J’ai un diplôme en langues et les caractéristiques de chaque langue ont toujours été une question de grand intérêt pour moi comme un moyen d’acquérir des connaissances. En particulier, je me souviens avoir lu Moby Dick de Melville et la frustration que j’ai ressentie de ne pas pouvoir comprendre toutes les parties d’un navire, même lorsque je pensais avoir une bonne maîtrise de l’anglais. Par conséquent, après un premier départ en tant que professeur d’anglais dans une école et quelques travaux de traduction, lorsque j’ai reçu une proposition pour faire partie d’un projet de numérisation de la terminologie de la FAO, j’en ai accepté avec plaisir, car je voyais cette tâche comme étroitement liée à mes études, même si je n’étais pas tout à fait sûre de ce qu’elle impliquait à l’époque.

B. Pourquoi avez-vous décidé de commencer votre carrière professionnelle à la FAO?

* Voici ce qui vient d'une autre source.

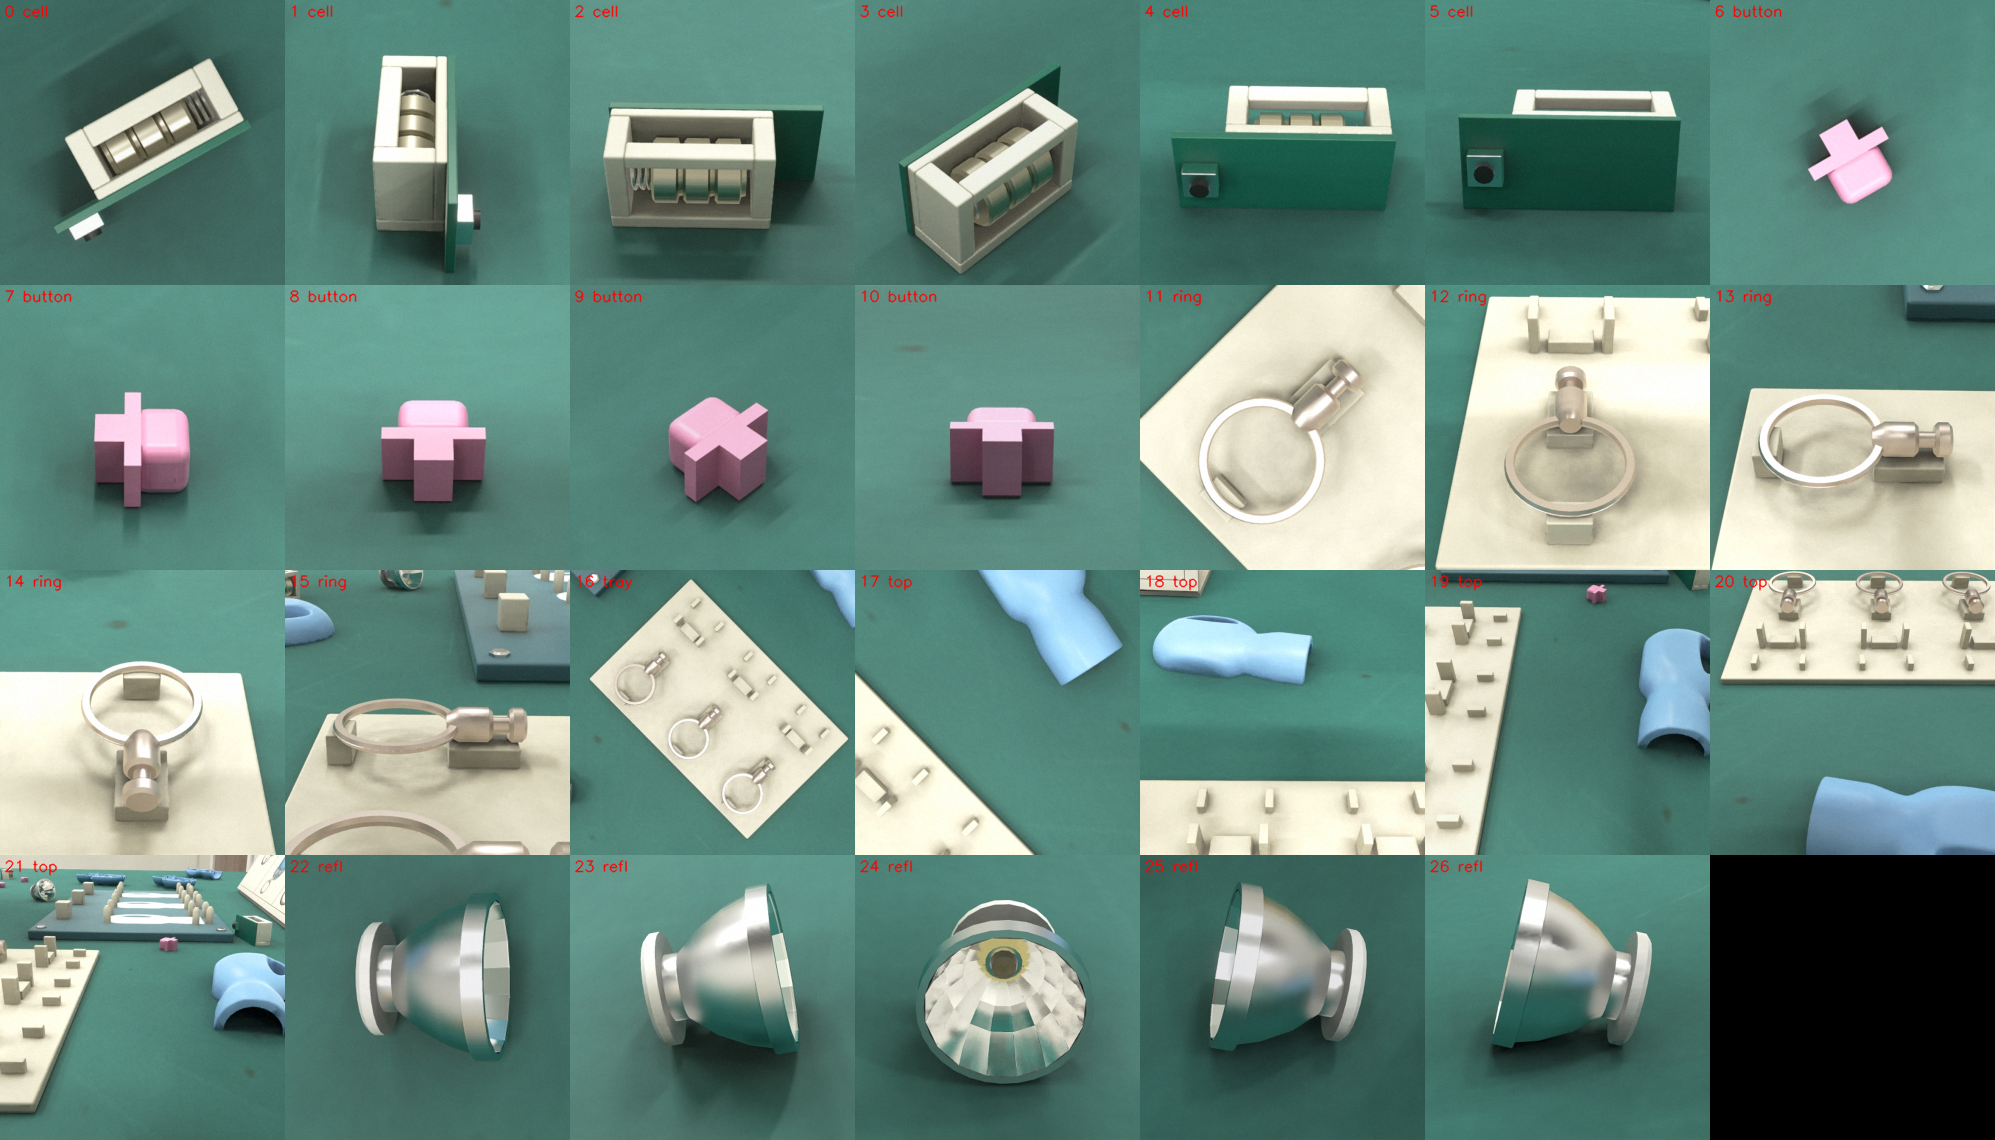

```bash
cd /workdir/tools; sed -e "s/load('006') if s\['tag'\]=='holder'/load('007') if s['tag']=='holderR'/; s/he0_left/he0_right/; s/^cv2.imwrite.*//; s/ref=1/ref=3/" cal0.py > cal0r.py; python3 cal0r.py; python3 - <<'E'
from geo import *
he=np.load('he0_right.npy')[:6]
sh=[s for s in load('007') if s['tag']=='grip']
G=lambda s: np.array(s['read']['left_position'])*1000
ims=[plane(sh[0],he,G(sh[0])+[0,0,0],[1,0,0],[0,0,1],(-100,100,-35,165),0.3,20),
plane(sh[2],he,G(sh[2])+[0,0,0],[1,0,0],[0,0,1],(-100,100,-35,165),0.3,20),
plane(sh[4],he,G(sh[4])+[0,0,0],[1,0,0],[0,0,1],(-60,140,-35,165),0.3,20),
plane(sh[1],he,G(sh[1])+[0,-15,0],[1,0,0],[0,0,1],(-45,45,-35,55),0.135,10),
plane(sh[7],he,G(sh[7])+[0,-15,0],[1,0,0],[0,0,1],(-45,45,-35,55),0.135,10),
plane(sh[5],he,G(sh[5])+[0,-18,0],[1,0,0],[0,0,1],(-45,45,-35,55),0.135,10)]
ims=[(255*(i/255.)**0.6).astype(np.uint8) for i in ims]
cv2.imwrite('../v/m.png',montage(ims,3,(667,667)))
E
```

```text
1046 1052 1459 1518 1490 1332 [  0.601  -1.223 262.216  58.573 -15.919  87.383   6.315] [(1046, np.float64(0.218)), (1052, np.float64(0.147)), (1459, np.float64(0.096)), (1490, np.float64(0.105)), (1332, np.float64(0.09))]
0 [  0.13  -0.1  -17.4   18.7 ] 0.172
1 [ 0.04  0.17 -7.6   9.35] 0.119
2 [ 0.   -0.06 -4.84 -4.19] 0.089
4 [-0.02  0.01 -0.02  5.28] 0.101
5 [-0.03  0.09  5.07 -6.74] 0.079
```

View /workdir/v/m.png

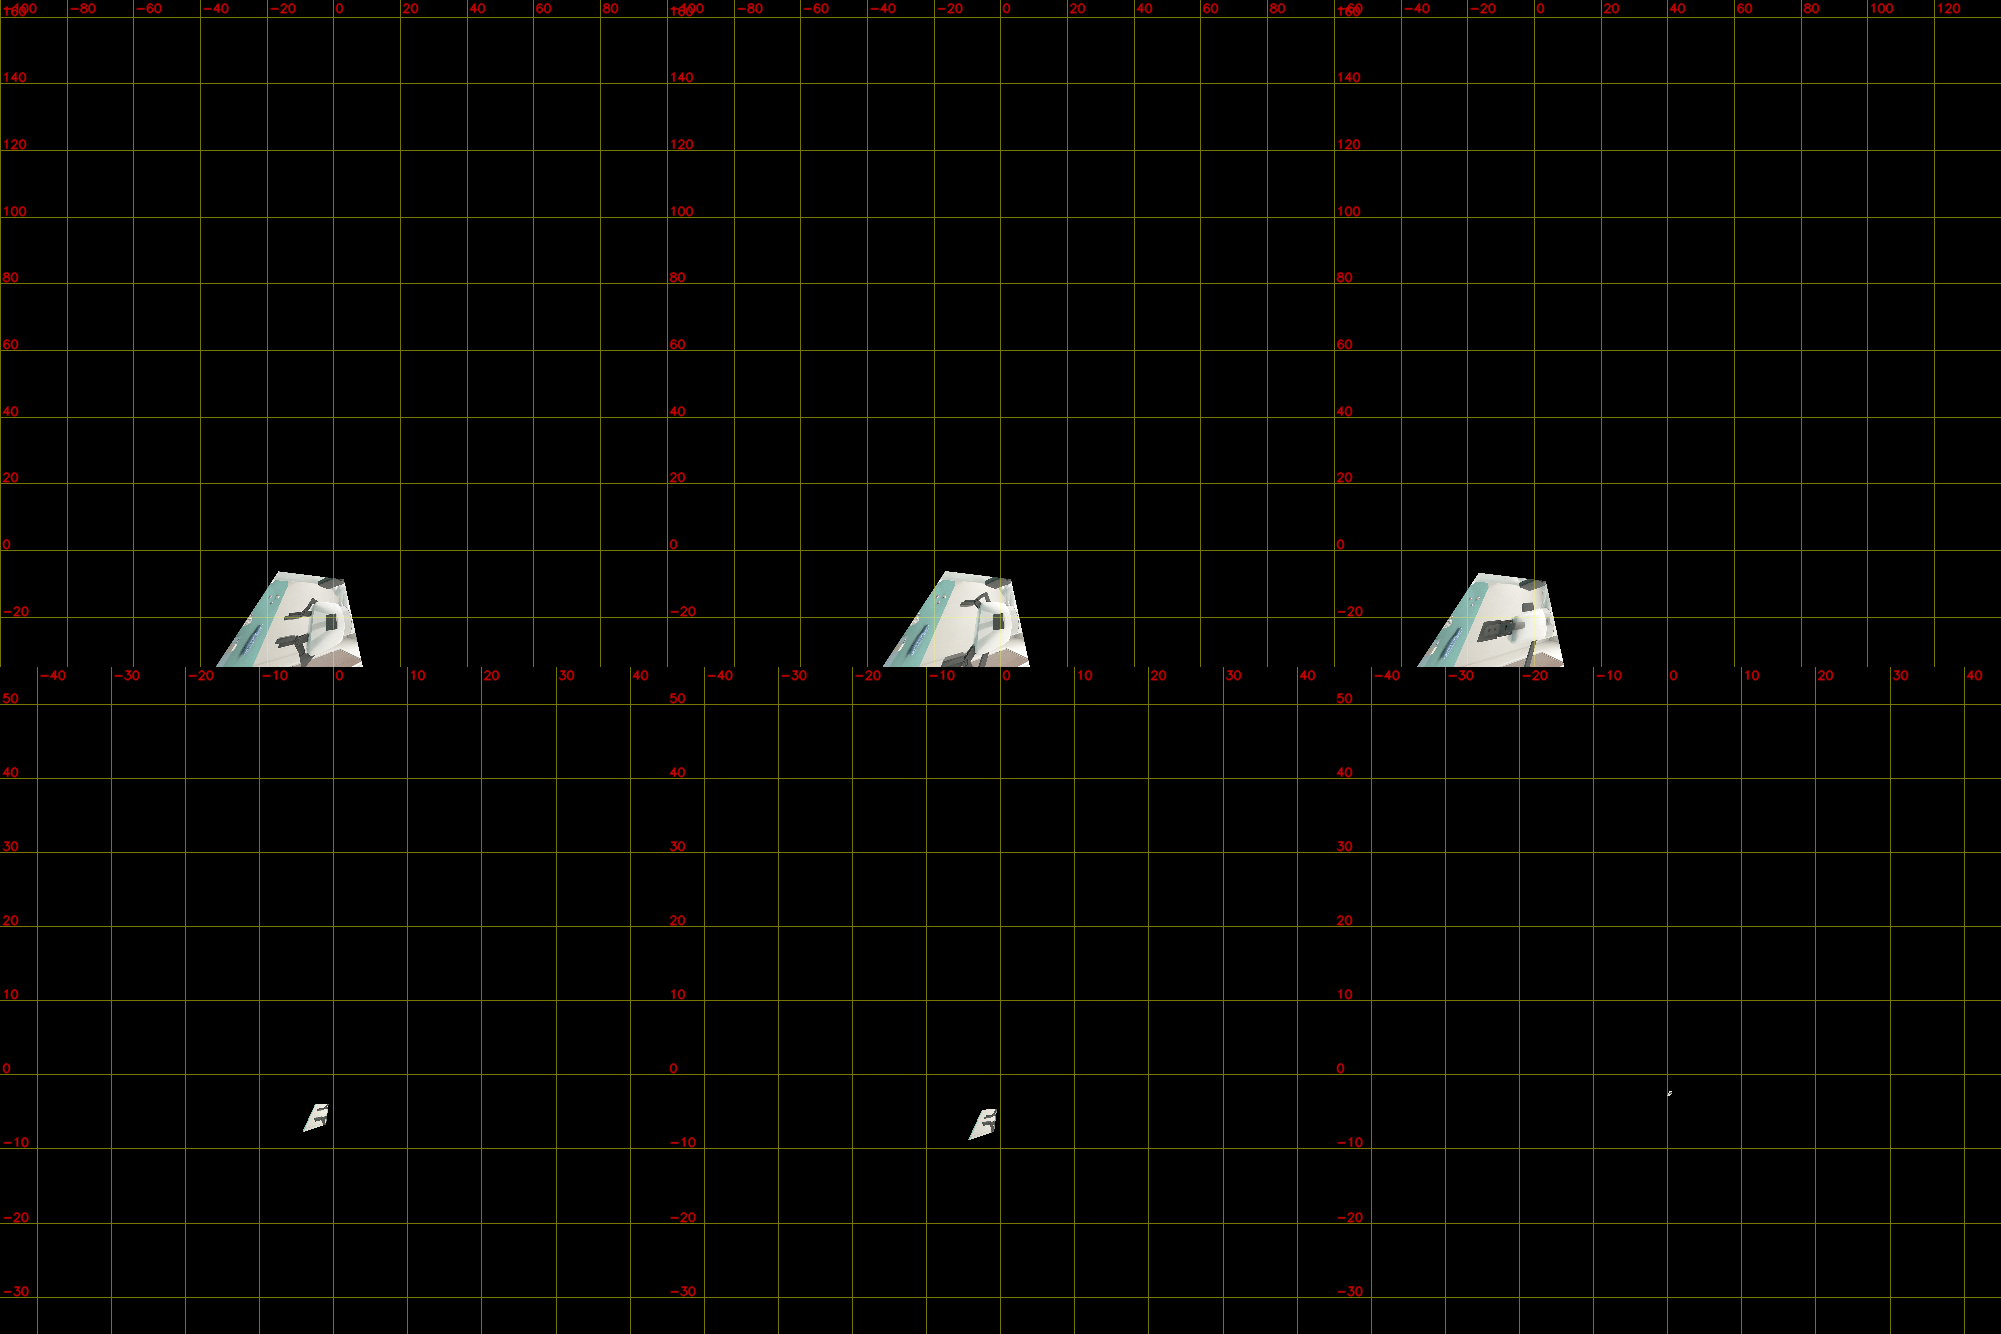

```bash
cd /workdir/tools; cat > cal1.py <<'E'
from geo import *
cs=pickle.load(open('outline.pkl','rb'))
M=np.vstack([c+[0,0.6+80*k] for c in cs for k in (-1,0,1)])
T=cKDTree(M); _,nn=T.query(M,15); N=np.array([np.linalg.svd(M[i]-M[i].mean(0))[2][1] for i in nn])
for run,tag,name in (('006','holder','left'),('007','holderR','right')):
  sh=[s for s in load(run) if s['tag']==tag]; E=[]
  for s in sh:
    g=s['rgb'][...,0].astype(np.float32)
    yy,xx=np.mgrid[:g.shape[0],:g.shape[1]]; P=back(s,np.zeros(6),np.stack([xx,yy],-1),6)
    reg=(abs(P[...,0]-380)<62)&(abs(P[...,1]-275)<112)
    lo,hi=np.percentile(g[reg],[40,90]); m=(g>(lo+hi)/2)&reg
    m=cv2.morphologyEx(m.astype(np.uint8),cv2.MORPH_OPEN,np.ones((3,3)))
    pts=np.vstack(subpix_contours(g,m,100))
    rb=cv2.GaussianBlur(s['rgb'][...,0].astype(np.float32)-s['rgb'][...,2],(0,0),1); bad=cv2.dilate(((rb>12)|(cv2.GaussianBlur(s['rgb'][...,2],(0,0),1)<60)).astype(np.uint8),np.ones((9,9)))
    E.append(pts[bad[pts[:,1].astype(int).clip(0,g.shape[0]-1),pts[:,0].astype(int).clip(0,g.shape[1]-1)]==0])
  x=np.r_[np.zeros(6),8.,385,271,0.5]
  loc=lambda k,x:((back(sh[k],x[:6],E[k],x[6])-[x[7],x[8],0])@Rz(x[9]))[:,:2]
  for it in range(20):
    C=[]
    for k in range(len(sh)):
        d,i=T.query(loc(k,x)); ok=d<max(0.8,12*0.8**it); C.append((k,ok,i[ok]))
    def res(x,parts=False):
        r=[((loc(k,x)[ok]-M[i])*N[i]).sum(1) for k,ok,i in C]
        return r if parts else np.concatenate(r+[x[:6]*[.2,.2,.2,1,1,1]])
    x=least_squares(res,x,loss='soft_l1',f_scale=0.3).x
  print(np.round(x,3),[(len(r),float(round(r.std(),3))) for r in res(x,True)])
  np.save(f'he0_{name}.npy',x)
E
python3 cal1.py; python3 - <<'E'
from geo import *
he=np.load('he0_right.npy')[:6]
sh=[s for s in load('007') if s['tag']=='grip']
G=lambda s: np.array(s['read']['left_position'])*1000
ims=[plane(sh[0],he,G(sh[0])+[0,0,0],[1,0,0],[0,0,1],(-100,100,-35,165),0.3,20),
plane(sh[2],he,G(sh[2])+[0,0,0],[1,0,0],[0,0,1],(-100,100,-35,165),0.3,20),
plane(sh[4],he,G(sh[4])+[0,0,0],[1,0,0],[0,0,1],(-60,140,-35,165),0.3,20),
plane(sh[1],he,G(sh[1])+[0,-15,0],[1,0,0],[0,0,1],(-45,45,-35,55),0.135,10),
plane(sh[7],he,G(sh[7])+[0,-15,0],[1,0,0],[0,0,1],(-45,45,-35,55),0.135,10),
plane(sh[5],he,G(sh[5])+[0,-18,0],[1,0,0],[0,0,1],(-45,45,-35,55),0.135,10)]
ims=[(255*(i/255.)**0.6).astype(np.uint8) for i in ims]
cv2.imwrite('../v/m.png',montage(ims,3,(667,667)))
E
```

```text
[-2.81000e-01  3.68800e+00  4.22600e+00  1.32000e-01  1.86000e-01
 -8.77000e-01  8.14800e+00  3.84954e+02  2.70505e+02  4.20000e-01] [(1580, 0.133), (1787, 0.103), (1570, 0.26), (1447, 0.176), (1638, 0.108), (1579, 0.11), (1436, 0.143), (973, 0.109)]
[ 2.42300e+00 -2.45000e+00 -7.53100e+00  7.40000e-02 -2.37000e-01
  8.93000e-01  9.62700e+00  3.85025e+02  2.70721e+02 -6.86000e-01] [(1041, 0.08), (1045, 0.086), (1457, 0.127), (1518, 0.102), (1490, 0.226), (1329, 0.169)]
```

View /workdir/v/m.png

Je pensais qu’une organisation multilingue serait le débouché naturel pour mon éducation et mes intérêts. En outre, je suis originaire d’un milieu agricole et j’ai vu cette organisation comme la combinaison parfaite de tous les fils que j’avais suivis dans ma vie jusqu’alors, y compris un travail bénévole auprès d’immigrants.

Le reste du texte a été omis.